If you feel your shoulders and triceps overpowering your chest during your pressing movements, pre-exhaustion may be your counter-move to keep the shoulder-dominance in check. The method involves fatiguing your pecs with an isolation movement prior to your heavy compound moves. Because it's already zapped of energy, the chest should fail earlier than the fresh arms and shoulders assisting in the movement.
I incorporate this method with a standing cable flye. Start with 3-to-4 light sets for a warm-up. You want to avoid going to failure with a heavy weight in a fully-stretched position while the muscle is still cold. Just 2-to-3 sets of 10-to-20 reps with a light weight should suffice before moving to 3 sets of 12-to-15 repetitions of working weight.

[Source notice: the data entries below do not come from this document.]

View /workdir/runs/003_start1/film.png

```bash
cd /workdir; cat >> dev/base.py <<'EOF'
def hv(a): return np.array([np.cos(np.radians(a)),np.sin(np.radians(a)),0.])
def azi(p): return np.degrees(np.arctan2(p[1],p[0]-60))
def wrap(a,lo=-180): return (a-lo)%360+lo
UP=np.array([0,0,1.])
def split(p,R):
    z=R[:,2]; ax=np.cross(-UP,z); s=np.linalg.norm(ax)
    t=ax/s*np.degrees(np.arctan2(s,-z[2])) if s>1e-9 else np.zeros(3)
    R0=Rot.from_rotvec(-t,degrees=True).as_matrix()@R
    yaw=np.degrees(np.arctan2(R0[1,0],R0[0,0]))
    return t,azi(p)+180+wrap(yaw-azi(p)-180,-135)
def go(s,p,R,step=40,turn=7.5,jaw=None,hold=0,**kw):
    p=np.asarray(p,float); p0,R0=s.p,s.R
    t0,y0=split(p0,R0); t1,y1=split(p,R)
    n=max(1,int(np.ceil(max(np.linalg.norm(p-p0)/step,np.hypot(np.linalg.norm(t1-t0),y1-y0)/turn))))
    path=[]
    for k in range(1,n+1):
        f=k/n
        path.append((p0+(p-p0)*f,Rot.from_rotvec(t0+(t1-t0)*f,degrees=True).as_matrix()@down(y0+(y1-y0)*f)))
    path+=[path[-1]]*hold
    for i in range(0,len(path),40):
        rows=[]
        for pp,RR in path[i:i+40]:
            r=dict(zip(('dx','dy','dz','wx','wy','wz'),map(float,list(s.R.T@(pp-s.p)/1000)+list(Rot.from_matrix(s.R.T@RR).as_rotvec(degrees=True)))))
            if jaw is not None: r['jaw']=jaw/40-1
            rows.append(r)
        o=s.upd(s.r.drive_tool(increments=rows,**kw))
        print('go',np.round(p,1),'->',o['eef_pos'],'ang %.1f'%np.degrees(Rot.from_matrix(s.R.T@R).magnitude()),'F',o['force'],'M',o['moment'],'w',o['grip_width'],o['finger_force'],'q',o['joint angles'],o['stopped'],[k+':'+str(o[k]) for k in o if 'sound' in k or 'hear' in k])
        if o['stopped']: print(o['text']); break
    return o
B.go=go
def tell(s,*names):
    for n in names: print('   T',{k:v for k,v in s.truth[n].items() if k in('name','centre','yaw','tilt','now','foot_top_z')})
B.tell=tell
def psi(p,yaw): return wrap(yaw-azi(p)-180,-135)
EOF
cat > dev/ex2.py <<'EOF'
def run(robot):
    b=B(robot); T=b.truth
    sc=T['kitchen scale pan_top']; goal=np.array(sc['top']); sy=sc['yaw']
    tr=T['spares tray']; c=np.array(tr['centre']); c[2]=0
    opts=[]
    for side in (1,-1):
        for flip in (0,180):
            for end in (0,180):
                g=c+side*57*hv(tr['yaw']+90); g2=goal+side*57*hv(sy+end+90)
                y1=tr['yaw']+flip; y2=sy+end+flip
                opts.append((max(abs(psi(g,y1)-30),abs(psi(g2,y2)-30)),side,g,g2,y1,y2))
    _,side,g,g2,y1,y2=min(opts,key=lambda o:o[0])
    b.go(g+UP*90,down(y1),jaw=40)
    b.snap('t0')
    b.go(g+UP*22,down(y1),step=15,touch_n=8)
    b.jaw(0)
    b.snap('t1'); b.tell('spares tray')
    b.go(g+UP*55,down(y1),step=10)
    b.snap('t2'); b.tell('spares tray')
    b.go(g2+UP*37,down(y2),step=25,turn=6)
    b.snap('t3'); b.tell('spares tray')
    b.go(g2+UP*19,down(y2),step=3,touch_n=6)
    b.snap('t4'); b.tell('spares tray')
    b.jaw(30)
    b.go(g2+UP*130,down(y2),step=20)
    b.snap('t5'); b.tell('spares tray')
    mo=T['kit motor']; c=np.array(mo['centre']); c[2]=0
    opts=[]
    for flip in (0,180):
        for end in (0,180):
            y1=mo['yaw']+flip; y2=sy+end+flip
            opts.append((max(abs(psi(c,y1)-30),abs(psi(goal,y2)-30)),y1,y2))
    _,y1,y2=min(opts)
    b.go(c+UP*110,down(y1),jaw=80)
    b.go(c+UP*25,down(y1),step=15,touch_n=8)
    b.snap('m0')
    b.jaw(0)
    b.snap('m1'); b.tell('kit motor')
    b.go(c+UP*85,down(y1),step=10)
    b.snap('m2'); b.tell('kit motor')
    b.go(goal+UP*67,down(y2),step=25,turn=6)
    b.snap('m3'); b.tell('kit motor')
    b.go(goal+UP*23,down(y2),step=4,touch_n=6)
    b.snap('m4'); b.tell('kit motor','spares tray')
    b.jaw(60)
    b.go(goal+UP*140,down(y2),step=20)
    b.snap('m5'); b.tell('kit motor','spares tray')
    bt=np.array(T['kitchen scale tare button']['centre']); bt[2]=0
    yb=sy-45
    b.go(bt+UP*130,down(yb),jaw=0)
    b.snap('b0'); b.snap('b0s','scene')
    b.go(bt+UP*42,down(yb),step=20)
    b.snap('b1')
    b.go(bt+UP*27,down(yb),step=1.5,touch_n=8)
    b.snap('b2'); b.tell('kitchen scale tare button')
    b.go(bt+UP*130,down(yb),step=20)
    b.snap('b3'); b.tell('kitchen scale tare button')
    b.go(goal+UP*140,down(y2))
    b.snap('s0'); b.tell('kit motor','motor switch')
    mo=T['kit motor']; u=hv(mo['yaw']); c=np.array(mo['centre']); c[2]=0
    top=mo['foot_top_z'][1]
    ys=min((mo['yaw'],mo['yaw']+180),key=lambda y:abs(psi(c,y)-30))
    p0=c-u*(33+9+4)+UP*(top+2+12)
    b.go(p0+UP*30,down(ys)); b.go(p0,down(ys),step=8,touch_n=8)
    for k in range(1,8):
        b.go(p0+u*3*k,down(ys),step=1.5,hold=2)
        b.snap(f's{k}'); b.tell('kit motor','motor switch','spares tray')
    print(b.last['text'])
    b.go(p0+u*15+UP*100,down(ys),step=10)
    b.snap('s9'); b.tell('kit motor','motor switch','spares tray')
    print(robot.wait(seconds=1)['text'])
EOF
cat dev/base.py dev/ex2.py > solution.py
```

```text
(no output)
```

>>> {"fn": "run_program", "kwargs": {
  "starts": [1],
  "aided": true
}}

I prefer doing three intense sets with adequate rest in between for higher intensity rather than using supersets or short rest breaks to cause fatigue.
7. Focusing On The Positive
This is another area where strength trainers differ from bodybuilders. Heavy, slow negatives aren't usually considered the best thing for maximum strength gain, but they are wonderful for stimulating muscle growth. There is a reason nearly every bodybuilding program out there instructs you to take the eccentric portion of an exercise slowly.
There are two ways to incorporate a negative focus on your training. The first: simply alter the tempo of your movements to extend the duration of your training. If the eccentric (the part of the movement where you lower the weight on your chest press) is less than two seconds in duration, extend it to four. It will require focus to lower the weight this slowly, but the results will change the way you think about training. You can do this type of negative-focused training all the time. The second technique, however, should be used sparingly.
Research has shown us the negative portion of an exercise is responsible for a large amount of the "damage" that occurs when training. This is why certain types of lifts, like the clean or the snatch can be done frequently: They are (relatively) easy to recover from. Heavy negatives however, require significant rest time.
Find a competent spotter, or three! I recommend the safety of a power rack. After taking time to thoroughly warm up, load a barbell press (a shallow incline or decline) to a load greater than you can lift unaided. I suggest an overload of approximately 10%. Unrack the weight, and as slowly as you can, lower the weight to your chest. Have your spotter(s) assist the weight back up before taking one more repetition. A few sets of negatives every now and again can do wonders to bring up a lagging chest.